Baru kemudian, karena banyaknya permintaan dari masyarakat, pihak pengelola memutuskan untuk melayani tes swab mandiri sejak Agustus. Kepala Laboratorium, dr. Yadi mengatakan, pihaknya mampu menguji hingga 120 spesimen per hari.

“Sekarang kami layani tes swab mandiri saja. Karena dari Diskes sudah tidak kirim sampel lagi, sejak ada Mobile PCR,” jelasnya kepada Disway-Nomor Satu Kaltim, Kamis (15/10/2020).

Yadi menyebut, operasional lab buka setiap Senin hingga Sabtu. Pukul 8 pagi hingga pukul 4 sore. Per hari, pihaknya biasa melayani 40 hingga 50 orang yang datang melakukan tes swab mandiri.

Soal harga, lab Unmul sudah mengikuti ketentuan tarif yang ditetapkan Kemenkes. Sebesar Rp 900 ribu. Namun, pihak lab menambah beban biaya konsultasi Rp 100 ribu.

“Sebenarnya menyulitkan juga sih. Karena APD (Alat Pelindung Diri)-nya mahal. Sekali pakai-buang harganya Rp 300 ribu. Tapi ya kita ikuti lah peraturannya. Karena kami dapat bantuan juga dari pemerintah,” ungkap Yadi.
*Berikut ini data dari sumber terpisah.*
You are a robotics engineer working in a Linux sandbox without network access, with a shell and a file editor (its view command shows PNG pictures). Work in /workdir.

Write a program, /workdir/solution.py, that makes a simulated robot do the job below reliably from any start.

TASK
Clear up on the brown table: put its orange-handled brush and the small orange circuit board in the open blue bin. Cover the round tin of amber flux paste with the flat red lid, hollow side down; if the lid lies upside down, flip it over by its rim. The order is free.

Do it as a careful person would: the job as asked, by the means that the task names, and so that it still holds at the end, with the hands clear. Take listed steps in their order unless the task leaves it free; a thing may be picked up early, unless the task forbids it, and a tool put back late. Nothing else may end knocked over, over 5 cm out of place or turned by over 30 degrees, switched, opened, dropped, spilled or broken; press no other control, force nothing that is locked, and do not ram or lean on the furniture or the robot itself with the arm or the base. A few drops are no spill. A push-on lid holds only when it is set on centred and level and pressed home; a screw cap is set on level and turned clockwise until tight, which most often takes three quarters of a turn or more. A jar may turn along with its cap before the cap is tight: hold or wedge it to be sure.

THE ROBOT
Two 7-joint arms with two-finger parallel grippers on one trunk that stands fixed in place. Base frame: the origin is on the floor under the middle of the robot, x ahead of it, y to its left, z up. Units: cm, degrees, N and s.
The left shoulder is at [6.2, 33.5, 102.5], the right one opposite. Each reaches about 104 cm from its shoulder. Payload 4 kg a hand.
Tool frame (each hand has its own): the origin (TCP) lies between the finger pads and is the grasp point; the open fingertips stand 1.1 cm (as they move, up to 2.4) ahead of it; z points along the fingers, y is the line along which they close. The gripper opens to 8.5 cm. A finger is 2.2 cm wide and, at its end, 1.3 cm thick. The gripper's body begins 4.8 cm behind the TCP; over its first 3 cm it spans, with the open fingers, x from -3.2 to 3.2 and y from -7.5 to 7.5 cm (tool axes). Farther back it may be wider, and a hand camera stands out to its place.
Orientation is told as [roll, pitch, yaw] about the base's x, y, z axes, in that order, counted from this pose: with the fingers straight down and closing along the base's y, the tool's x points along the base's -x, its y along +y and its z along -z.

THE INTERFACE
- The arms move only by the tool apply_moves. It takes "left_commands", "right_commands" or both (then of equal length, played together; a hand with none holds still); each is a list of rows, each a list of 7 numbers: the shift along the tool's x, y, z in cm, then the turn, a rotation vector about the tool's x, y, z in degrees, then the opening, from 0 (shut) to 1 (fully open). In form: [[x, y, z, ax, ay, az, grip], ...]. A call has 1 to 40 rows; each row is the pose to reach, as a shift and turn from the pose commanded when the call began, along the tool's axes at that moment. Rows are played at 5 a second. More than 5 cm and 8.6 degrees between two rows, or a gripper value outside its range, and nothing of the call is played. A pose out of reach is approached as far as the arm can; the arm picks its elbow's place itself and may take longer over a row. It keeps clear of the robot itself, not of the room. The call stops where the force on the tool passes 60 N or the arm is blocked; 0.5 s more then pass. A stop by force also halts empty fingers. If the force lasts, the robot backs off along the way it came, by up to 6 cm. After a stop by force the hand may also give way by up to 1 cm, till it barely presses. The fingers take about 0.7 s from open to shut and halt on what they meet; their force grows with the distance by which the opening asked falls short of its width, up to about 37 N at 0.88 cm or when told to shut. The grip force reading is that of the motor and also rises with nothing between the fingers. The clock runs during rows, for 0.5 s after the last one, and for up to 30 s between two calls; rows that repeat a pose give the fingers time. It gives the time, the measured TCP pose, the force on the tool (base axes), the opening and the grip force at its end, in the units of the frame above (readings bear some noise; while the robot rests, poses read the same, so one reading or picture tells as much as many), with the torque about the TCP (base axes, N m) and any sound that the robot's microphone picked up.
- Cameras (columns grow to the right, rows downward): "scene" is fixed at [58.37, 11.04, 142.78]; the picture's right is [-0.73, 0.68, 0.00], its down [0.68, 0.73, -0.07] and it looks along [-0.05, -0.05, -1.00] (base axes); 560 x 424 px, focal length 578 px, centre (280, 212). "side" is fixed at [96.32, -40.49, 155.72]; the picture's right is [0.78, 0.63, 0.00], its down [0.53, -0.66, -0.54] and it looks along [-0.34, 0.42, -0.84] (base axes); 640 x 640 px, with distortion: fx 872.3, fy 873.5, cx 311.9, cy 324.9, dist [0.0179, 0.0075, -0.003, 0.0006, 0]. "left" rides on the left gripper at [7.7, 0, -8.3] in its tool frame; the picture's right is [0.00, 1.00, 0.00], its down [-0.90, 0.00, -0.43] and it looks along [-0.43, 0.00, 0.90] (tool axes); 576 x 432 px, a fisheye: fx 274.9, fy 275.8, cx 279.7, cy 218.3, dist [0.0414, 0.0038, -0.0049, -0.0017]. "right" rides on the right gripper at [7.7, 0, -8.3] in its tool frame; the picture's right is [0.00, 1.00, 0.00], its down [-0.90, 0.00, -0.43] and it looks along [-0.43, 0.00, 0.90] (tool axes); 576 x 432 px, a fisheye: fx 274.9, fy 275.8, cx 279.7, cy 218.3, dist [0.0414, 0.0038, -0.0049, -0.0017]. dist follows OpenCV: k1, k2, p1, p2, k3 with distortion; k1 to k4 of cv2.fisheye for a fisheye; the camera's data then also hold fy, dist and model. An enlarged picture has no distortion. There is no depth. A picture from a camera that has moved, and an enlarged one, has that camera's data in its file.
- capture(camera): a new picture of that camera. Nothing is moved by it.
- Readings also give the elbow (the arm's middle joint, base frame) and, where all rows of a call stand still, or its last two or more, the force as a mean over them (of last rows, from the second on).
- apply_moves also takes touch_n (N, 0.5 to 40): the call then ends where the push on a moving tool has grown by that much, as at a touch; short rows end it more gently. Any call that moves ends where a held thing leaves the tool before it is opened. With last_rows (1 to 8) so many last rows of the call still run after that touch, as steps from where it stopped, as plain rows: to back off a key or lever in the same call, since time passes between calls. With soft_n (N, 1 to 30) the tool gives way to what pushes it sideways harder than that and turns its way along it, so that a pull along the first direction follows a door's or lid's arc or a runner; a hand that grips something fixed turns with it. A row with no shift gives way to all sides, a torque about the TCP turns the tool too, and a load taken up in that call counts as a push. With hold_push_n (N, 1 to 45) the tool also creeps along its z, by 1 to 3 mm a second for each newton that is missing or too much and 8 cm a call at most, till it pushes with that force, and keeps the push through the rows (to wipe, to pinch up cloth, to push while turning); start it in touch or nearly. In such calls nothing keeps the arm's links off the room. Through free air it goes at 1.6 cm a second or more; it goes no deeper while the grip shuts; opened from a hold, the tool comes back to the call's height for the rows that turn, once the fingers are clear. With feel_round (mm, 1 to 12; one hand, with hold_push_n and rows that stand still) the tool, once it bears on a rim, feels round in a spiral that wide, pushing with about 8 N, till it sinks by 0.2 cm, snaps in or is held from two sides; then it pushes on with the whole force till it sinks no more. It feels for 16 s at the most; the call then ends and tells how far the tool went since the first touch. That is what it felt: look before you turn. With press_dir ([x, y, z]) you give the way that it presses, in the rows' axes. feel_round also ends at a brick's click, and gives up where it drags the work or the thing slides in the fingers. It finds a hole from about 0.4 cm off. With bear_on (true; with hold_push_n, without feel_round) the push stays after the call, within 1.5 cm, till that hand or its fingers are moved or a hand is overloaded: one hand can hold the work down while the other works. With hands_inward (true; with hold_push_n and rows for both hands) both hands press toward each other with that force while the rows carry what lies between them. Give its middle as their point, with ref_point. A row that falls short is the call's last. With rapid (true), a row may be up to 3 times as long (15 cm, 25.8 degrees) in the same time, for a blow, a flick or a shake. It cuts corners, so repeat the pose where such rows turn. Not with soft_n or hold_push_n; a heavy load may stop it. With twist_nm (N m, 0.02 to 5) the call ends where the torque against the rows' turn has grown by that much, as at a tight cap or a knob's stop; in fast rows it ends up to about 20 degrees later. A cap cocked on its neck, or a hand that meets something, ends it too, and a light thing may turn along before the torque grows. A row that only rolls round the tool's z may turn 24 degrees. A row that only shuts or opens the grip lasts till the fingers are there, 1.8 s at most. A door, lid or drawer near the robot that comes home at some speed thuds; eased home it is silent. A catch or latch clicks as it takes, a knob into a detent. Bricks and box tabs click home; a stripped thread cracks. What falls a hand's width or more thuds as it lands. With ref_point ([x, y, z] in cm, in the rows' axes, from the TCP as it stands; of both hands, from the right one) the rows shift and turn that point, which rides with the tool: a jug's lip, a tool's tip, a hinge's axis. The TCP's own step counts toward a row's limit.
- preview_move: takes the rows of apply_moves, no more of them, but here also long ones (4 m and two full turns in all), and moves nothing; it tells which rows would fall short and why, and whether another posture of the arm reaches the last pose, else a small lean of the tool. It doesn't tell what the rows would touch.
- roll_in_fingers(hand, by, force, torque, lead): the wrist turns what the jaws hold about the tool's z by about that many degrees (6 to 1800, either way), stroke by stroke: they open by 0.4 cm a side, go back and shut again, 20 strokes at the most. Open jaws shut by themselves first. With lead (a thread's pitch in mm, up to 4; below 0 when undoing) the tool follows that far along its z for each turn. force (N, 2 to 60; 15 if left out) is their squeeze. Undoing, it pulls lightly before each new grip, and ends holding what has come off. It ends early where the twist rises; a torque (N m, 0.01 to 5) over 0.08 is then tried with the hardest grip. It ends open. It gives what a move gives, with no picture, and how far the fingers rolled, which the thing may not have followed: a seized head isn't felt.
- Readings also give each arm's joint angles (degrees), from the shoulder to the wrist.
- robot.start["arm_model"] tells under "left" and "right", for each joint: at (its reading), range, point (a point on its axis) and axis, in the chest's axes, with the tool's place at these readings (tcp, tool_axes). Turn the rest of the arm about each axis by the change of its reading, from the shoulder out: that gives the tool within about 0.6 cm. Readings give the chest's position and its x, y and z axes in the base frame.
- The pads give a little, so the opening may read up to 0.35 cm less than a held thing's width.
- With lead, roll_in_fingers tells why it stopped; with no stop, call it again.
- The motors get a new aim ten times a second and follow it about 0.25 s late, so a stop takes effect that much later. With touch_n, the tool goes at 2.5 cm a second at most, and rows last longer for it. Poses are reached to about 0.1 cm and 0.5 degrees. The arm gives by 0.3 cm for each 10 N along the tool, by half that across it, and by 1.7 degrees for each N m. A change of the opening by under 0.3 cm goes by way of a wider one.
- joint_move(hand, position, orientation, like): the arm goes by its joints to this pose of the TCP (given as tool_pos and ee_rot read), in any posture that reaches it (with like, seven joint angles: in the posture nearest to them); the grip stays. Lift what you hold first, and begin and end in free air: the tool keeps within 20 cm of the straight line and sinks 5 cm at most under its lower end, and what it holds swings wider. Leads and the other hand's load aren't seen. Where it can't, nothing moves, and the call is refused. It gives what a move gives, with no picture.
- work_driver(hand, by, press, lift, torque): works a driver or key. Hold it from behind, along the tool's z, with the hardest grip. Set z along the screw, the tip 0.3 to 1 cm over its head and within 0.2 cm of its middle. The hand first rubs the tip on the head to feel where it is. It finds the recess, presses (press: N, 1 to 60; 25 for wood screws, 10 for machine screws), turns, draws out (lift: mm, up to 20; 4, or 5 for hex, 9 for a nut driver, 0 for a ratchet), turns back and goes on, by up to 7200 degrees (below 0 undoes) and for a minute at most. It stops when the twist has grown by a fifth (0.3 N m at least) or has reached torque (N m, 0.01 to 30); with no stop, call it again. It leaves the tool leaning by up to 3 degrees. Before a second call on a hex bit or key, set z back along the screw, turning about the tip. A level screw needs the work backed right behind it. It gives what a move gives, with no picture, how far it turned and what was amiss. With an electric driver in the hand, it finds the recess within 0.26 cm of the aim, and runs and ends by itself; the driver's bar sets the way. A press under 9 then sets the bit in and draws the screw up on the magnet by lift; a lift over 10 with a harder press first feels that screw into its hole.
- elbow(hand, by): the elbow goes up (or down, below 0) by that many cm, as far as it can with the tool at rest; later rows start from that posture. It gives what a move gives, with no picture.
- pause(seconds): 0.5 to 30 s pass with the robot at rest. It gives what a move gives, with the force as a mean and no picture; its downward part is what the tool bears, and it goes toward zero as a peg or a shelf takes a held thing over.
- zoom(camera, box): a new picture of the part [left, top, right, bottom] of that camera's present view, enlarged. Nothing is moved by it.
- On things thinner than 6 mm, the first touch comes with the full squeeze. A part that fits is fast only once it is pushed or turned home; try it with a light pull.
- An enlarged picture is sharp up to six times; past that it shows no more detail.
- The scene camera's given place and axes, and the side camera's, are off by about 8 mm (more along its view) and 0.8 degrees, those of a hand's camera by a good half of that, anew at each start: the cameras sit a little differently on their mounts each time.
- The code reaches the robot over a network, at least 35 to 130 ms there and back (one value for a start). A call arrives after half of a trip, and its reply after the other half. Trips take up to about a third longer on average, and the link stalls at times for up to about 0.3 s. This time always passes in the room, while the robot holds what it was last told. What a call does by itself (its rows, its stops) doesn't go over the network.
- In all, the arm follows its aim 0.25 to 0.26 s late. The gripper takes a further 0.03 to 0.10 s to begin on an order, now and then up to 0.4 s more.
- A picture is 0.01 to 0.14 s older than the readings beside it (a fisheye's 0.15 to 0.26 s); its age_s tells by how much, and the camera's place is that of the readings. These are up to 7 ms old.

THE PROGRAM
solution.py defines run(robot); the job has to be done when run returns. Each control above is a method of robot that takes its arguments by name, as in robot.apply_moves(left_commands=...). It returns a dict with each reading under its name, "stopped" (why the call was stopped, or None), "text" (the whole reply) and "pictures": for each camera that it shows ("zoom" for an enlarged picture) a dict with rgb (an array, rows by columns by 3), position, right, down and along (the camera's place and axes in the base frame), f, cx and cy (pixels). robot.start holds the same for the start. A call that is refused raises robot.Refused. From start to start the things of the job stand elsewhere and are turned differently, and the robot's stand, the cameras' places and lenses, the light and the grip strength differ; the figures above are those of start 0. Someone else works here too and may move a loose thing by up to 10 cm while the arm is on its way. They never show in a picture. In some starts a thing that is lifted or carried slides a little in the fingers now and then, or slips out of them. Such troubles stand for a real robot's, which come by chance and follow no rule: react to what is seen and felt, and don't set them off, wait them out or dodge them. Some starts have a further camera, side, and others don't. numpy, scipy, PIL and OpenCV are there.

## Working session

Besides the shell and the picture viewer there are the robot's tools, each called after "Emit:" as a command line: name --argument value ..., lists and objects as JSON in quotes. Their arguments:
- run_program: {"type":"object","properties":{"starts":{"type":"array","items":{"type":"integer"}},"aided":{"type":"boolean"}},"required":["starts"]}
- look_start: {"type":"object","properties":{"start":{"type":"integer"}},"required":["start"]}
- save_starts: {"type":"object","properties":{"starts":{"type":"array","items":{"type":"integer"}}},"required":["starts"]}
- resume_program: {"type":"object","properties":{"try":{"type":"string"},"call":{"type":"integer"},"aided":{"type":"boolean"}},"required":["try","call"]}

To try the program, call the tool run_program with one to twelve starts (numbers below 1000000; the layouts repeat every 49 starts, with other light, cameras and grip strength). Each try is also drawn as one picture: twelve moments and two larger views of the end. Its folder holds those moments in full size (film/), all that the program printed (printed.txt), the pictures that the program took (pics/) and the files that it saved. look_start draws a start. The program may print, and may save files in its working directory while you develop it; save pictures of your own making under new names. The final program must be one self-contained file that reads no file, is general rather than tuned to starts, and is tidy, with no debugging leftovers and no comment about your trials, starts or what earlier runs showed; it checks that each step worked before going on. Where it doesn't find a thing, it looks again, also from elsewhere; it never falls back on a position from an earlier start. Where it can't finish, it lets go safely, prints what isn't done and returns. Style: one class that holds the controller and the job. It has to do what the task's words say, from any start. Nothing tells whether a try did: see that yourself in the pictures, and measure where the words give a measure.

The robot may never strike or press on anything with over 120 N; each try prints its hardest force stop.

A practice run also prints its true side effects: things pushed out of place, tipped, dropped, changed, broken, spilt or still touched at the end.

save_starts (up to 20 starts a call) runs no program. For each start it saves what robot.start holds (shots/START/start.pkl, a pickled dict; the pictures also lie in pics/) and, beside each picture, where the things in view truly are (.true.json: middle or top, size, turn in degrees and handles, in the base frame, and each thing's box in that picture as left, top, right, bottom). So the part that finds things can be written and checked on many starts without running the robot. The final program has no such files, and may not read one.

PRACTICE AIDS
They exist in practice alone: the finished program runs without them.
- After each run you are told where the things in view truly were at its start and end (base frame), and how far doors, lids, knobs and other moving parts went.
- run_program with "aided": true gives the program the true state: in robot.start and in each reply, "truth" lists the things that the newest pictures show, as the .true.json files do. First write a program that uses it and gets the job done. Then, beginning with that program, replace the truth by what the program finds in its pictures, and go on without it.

Melihat rendahnya jangkauan testing di Indonesia, Yadi menilai kapasitas testing perlu ditingkatkan. Meski Kaltim, diklaim mampu melampaui batas tes yang ditetapkan Organisasi Kesehatan Dunia (WHO). Sebesar seribu spesimen per satu juta penduduk setiap pekan. Yadi menyebut, perihal waktu pengujian masih perlu ditingkatkan.

“Paling lambat, 2 atau 3 hari sudah ada hasilnya. Kalau 1 minggu, lambat. Sebelum dapat hasil, orangnya sudah ke mana-mana dan menularkan virus,” tuturnya.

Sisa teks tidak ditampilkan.